There was an old adage about enemies and how close they should be kept, but Cutter also knew that whatever he said next, Wayland would get involved somehow—worm his way in, so to speak. It was just how that guy seemed to operate. So whatever was going on, or going to go on, Cutter would make sure to extract a little payback from the man before this was all said and done. And that would be much easier to do if he had cause to do so. If not, he’d trump something up.
“Agreed,” John Wayland said, nodding almost a bit too easily.
Really?
Cutter suppressed the surprise he felt, or thought he did. He glanced at the tabletop and back up again.
“Your fee, Mr. Cutter, will be two million US. Half on acceptance of our arrangement, the rest payable when the artifact is safely returned and in our possession. This is to be a simple transaction for us all, and you are expected to cover all incurred expenses related to this little…adventure. Including, of course, any transportation costs. Are we clear on that?”
Cutter glanced at Chimp-man, who remained enigmatic.
Who are you really?
The payout was far more than he had ever been offered for any job like this, so it made him extremely apprehensive to take it. The amount was about three times what they were paid up front for the failed job in Ecuador. It was tempting. Perhaps too much so. Money was talking.
What do I have to lose?
“Okay,” Cutter said without any further consideration. He sensed surprise from Morgan at his easy and rapid acceptance of the first offer. His usual play was to hold out for at least one or two more rounds. Often, he would walk out of a deal just to see if they’d come chase him down. The desperate ones did. Which was just about every job he’d been offered.
“Good,” Wayland said with just a brief hint of nervous release.
Cutter figured the guy would make an excellent mark at the poker table. He would welcome pitting himself against Wayland anytime the guy wished to play because, right now, Cutter knew that he held the winning hand and had not yet placed his final bet down on the table.
One more round. Just for kicks.
Wayland opened a thick manila folder stuffed with papers. “We have arranged papers and passage for you and your team. Your arrival will be marked as a corporate flight inbound to our mining operations in Koni. This is assuming your travel means are by private jet, which I assume you have been briefed on by Ms. Crow along with where it is you will be landing?”
Right
. Cutter nodded an affirmative. He actually did not know. She hadn’t told him yet.

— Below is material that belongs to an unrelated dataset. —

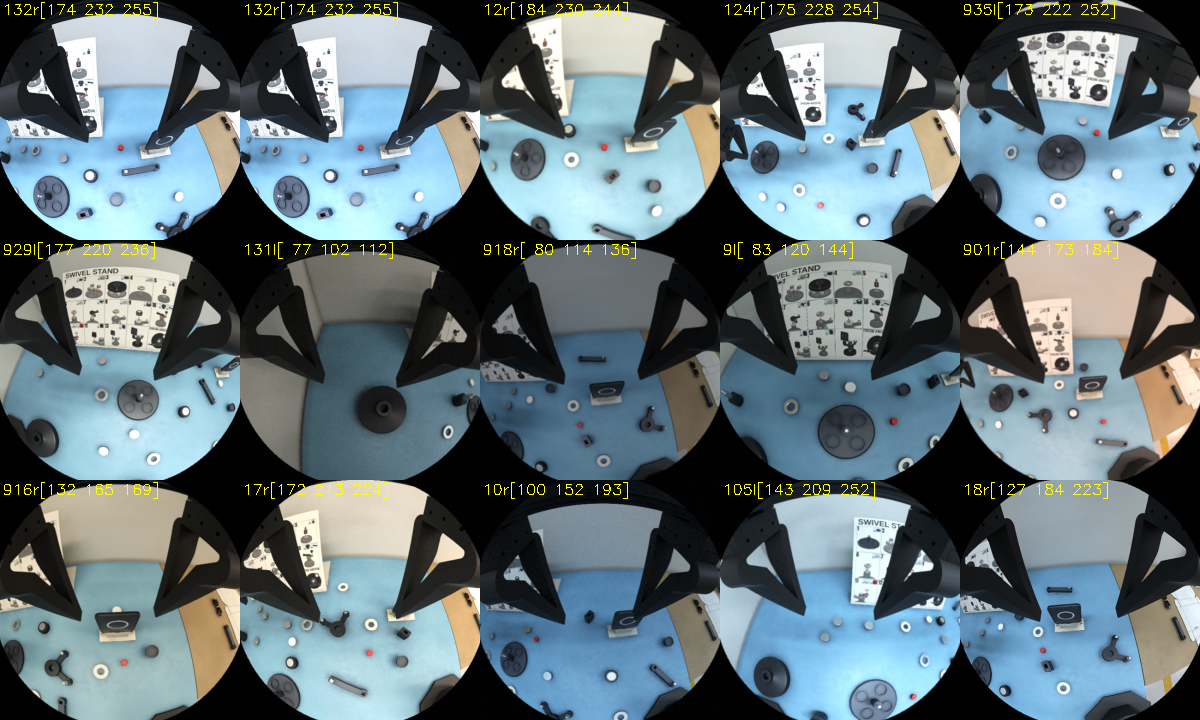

Wayland glanced at Chimp-man. “But—to maintain the operation’s complete secrecy, we will be unable to supply the proper official travel visas necessary for entry into Russia. Although, I assure you, the appropriate people have already been contacted, so your entry and exit should not be an issue for a team with your…shall we say, unique abilities?”
Not good
. Heading into Russia uninvited was not the best way to make friends there. But these clowns were spending a whole bunch of US dollars to make things happen quickly. Those same greasy skids could lead to a whole mess of new troubles, or they could make him some new friends. He’d been to Russia once before and found that the appropriate paperwork only mattered in the larger cities or when one got too near the sensitive military sites. All other places were under the control of local bureaucrats, who were usually out to line their own pockets and didn’t much care about official protocol, which he’d learned was a relic of those raised in the former Soviet Union.